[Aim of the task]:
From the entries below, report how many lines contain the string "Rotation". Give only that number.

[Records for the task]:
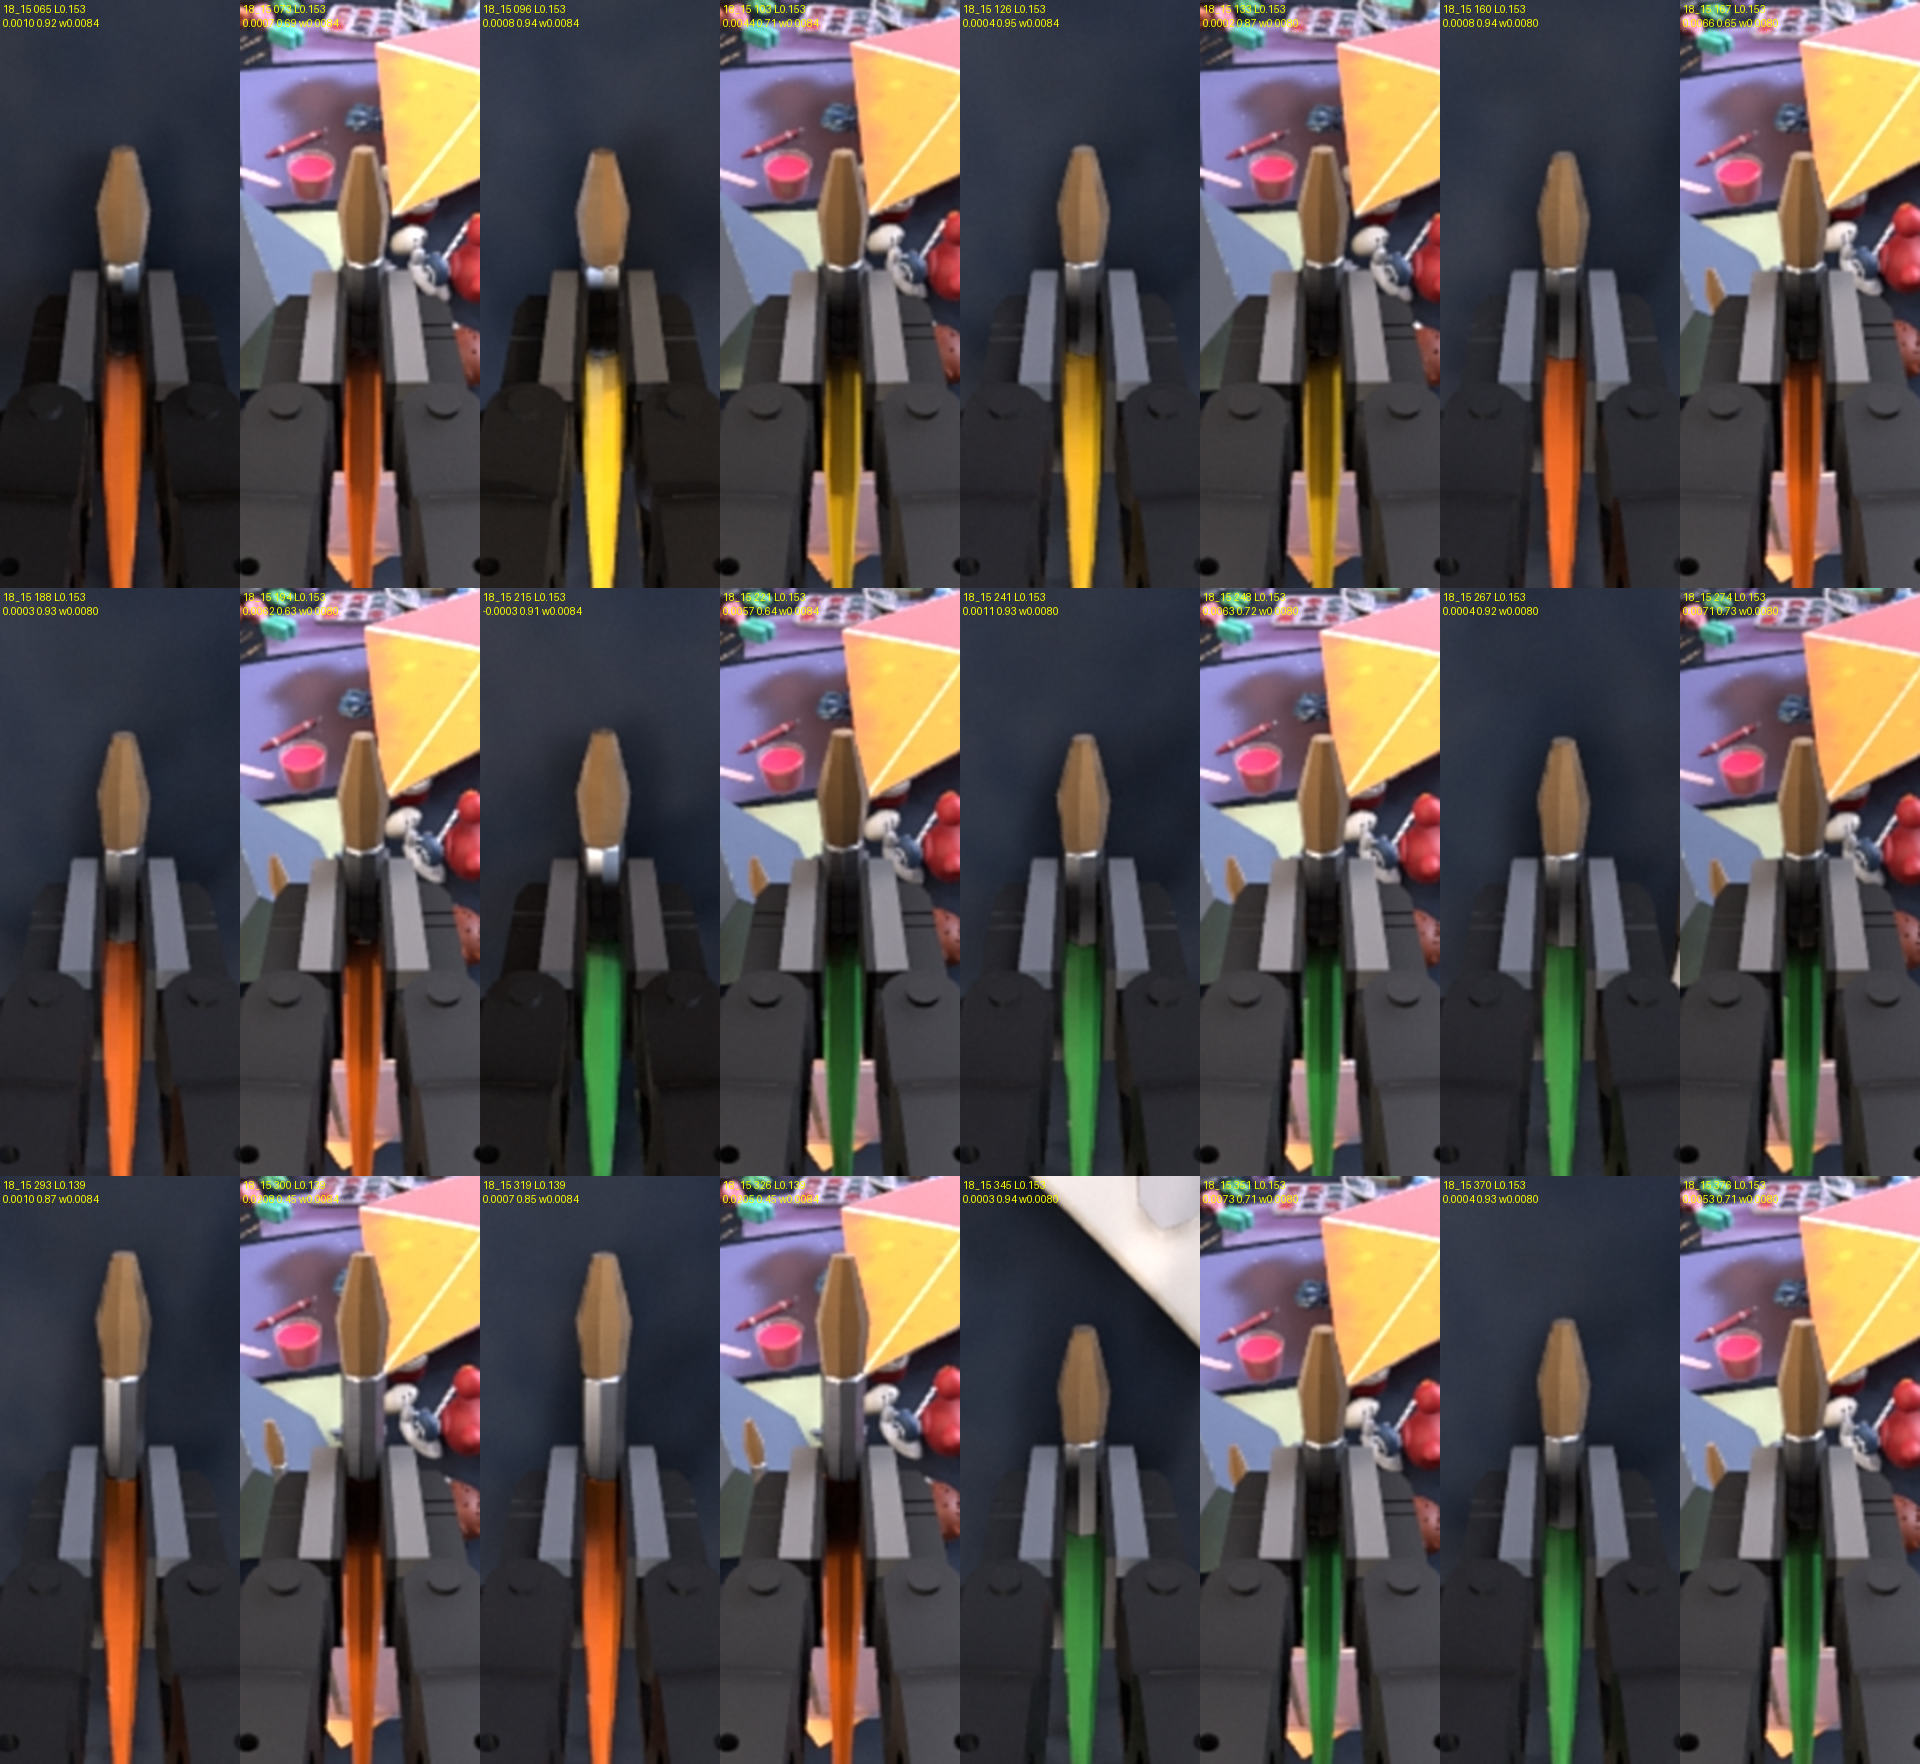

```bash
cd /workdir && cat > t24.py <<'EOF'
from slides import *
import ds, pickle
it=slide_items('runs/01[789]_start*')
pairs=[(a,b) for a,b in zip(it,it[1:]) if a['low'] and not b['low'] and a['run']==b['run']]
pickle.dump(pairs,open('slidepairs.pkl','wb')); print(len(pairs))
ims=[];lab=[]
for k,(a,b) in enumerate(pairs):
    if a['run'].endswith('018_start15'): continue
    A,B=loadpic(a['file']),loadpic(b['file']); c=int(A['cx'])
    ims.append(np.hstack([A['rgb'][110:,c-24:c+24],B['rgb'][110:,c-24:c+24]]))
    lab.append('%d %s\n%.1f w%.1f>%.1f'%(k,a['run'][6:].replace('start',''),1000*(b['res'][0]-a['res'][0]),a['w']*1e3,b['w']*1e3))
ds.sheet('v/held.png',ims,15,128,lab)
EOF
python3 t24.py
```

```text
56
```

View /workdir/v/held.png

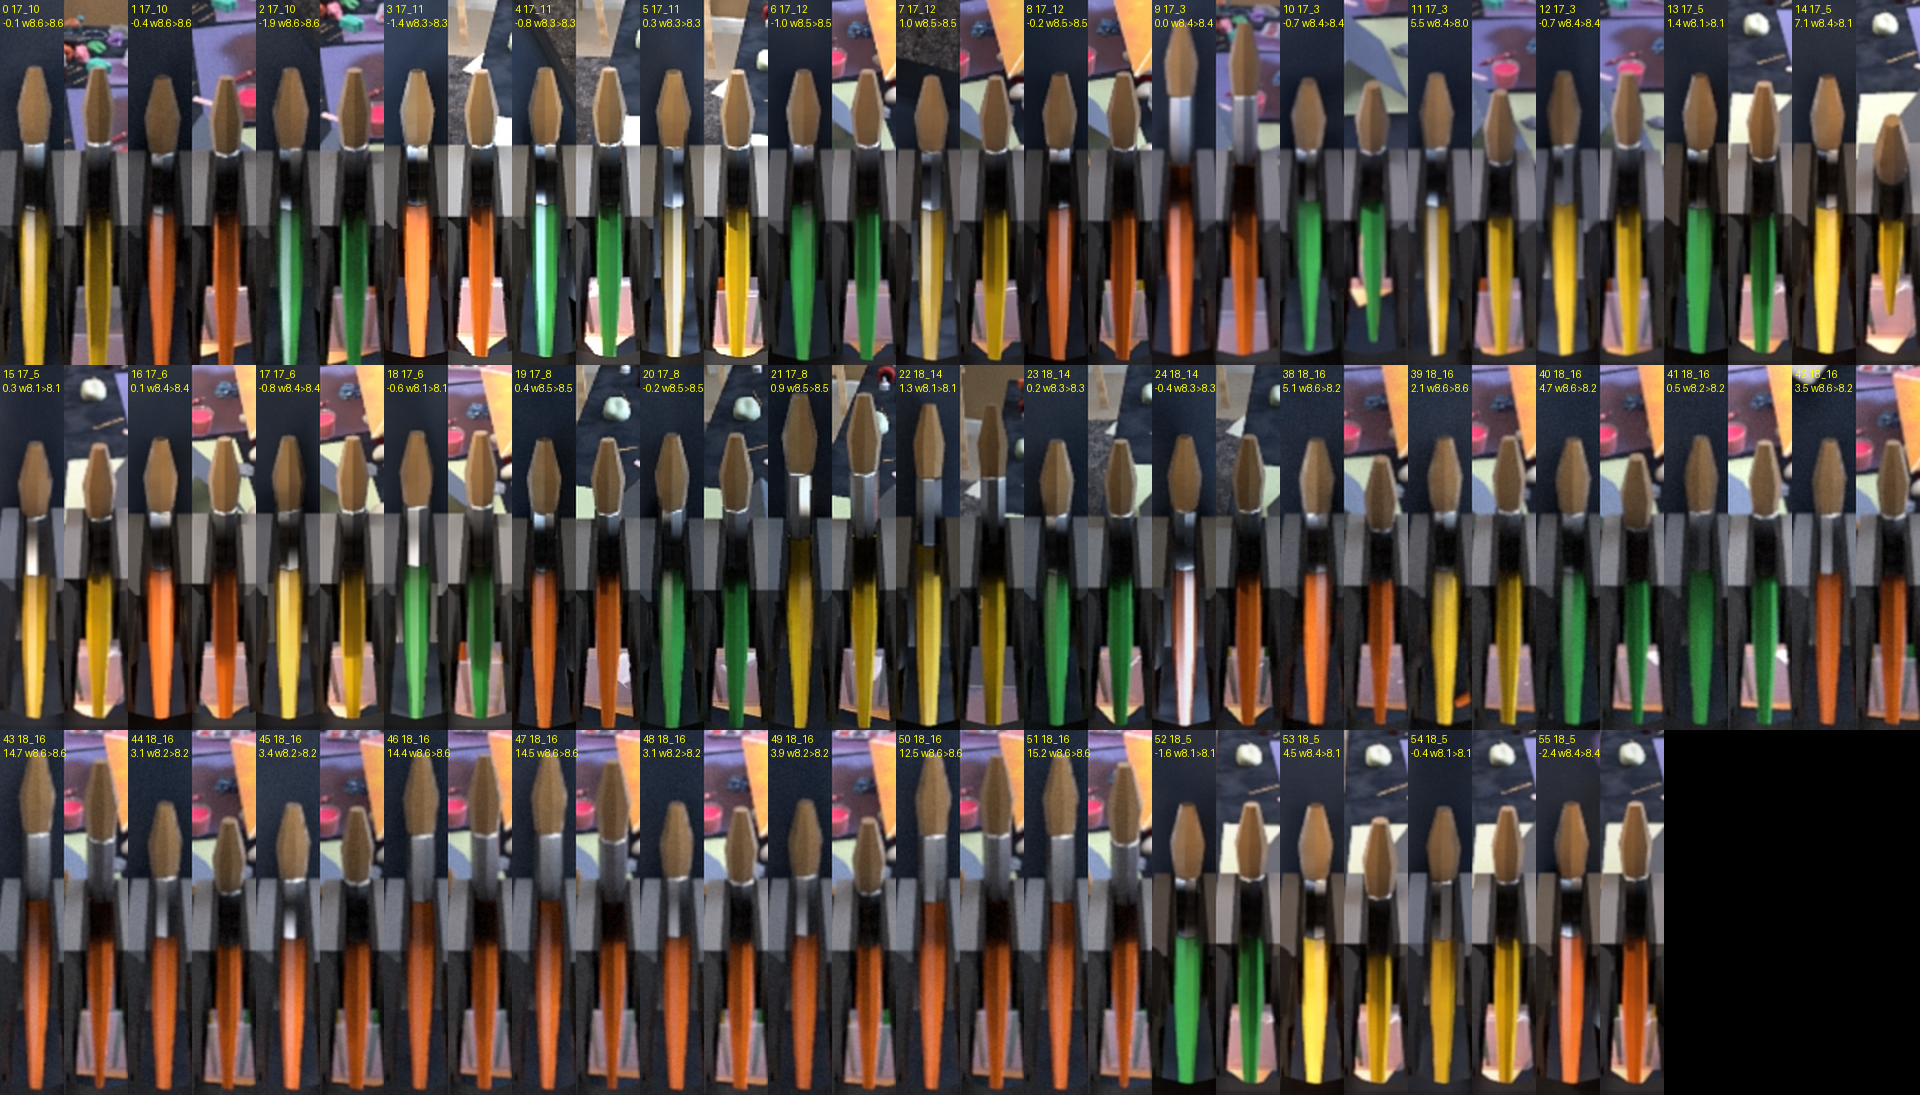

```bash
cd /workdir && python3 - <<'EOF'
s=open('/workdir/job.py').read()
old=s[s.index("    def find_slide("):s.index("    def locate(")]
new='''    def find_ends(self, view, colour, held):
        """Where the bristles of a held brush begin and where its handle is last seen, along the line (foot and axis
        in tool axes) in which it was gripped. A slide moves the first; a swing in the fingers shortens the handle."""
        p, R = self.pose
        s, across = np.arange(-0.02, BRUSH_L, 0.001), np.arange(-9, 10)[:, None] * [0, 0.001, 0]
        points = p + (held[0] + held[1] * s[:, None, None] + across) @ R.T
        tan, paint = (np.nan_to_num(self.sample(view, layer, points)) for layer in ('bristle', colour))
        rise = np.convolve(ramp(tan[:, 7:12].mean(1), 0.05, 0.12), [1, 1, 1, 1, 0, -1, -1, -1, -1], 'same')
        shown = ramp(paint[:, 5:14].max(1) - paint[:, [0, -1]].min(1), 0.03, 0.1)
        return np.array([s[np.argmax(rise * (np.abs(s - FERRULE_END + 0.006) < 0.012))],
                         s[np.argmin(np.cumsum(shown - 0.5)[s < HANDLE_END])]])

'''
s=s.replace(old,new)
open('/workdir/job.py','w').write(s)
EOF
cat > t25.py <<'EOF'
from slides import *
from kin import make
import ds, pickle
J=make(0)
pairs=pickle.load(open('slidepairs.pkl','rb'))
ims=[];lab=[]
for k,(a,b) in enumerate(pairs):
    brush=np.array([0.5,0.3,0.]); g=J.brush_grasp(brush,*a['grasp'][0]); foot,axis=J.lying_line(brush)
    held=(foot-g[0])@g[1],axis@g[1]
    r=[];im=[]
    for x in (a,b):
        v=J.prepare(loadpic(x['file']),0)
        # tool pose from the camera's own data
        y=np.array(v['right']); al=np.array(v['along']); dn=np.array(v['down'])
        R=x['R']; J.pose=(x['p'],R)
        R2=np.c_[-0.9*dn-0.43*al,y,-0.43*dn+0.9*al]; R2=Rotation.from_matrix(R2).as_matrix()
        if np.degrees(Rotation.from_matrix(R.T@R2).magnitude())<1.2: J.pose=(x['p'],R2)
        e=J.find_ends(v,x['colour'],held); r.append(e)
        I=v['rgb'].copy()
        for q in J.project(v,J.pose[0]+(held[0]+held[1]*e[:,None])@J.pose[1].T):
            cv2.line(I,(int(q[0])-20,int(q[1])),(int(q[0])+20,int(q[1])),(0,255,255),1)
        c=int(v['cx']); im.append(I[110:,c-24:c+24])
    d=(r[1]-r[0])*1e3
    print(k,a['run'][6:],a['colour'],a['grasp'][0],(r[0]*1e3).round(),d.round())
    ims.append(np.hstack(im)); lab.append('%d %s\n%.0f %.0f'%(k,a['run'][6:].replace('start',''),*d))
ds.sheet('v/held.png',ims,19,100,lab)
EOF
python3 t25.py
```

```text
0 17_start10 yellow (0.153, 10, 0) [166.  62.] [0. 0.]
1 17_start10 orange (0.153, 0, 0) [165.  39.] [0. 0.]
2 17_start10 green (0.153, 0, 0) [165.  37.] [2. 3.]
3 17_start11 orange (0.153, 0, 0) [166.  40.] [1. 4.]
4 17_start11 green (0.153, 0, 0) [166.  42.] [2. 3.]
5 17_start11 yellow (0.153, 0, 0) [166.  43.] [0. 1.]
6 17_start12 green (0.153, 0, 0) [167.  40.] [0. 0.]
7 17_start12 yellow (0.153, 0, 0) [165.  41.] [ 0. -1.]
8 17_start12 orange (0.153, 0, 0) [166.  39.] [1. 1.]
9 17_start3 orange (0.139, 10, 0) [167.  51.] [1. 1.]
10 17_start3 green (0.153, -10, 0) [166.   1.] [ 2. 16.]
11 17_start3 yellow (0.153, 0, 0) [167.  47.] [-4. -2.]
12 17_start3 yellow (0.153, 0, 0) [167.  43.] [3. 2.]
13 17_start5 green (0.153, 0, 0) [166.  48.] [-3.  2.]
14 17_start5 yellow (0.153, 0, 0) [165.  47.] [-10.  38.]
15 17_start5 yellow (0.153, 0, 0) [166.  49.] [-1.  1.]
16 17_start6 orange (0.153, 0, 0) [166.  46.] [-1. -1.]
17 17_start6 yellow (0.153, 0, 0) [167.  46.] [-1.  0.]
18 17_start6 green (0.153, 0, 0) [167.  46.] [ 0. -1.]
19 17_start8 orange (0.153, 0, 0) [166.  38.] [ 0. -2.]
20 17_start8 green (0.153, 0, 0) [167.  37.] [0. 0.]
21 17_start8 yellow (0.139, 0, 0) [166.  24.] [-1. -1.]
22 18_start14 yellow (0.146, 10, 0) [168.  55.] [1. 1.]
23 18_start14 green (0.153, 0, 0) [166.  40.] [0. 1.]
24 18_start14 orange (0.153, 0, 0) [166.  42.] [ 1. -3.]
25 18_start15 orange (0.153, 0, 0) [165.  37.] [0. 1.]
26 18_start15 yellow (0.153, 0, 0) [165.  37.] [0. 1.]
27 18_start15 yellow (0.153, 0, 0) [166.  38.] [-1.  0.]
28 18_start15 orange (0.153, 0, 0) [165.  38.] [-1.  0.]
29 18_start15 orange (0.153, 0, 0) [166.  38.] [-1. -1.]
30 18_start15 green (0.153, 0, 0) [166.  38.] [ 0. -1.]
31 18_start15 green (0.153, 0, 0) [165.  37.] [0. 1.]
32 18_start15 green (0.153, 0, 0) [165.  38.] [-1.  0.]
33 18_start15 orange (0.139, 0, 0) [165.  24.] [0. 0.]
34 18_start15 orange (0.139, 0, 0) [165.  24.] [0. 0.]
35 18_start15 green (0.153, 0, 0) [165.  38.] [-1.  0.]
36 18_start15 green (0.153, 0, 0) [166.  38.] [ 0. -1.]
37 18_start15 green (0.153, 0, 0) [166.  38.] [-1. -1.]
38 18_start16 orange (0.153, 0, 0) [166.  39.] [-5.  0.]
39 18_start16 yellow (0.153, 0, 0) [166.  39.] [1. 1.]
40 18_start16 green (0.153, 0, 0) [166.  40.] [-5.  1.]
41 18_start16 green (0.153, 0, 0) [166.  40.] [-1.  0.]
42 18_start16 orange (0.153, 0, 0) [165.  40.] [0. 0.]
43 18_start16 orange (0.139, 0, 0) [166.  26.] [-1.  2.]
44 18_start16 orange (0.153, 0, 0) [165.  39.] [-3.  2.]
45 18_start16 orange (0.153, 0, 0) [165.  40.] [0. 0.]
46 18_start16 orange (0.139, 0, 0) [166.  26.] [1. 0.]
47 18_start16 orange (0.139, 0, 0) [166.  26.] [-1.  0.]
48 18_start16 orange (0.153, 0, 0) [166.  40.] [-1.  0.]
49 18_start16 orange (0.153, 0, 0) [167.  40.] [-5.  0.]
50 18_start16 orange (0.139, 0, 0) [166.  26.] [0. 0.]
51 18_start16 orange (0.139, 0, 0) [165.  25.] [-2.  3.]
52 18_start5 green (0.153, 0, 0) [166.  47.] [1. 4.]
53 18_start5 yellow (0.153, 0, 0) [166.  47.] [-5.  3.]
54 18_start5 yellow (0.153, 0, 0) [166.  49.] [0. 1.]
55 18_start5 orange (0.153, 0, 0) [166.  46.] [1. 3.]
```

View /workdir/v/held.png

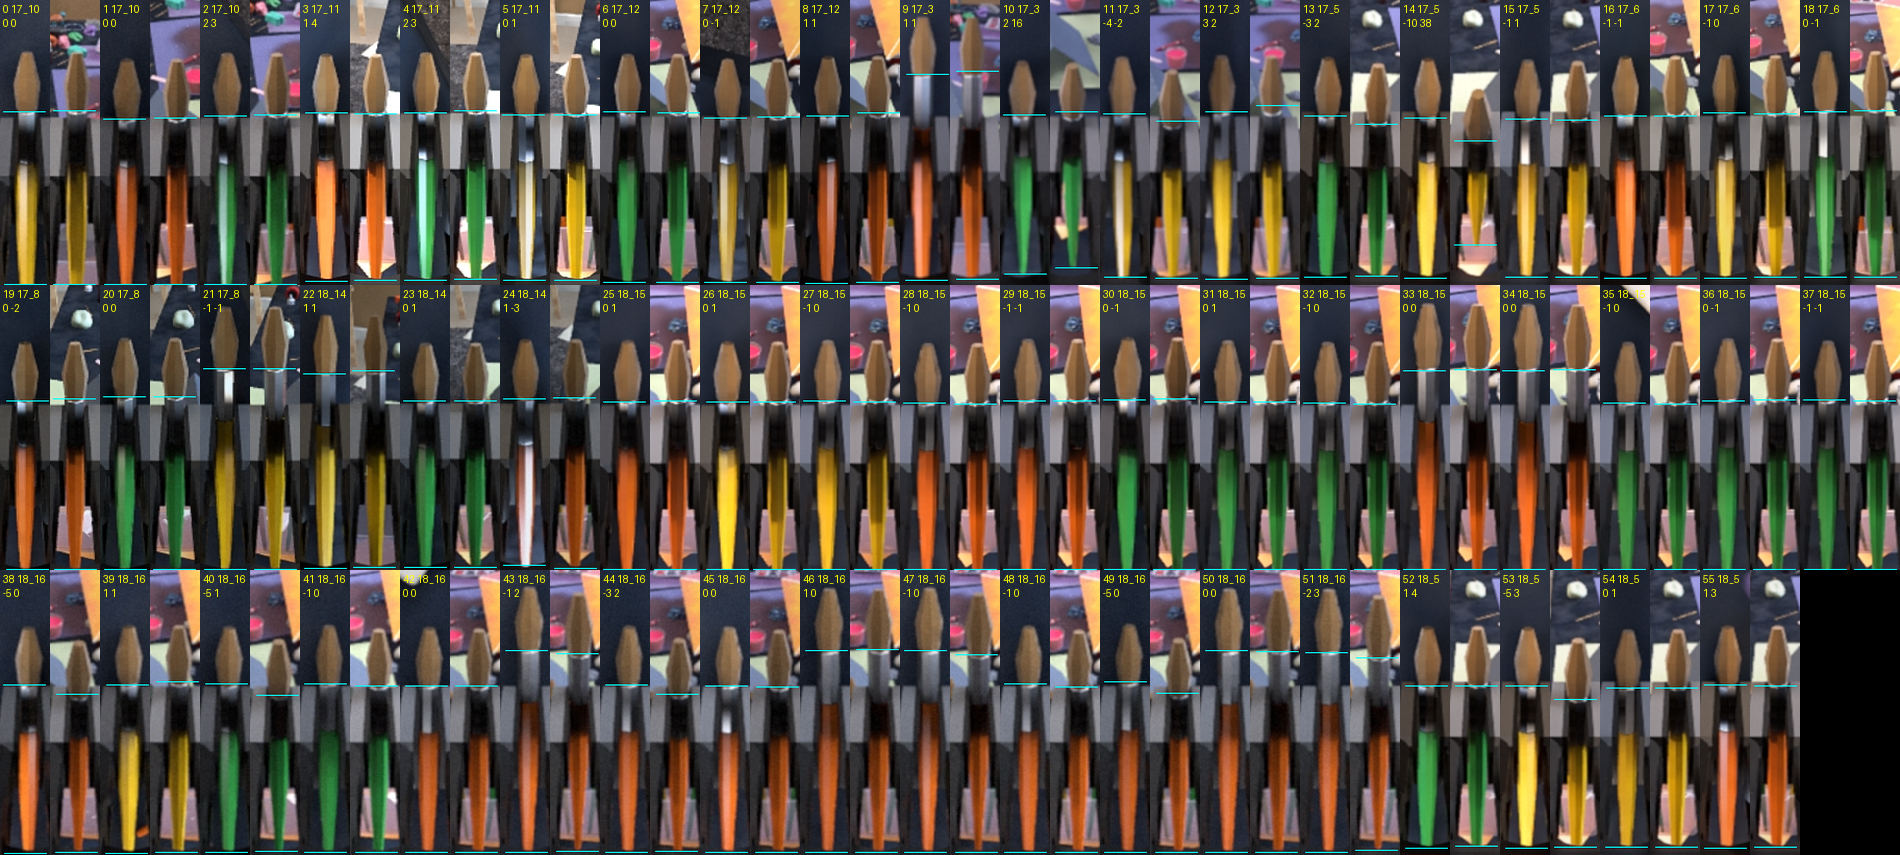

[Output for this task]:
2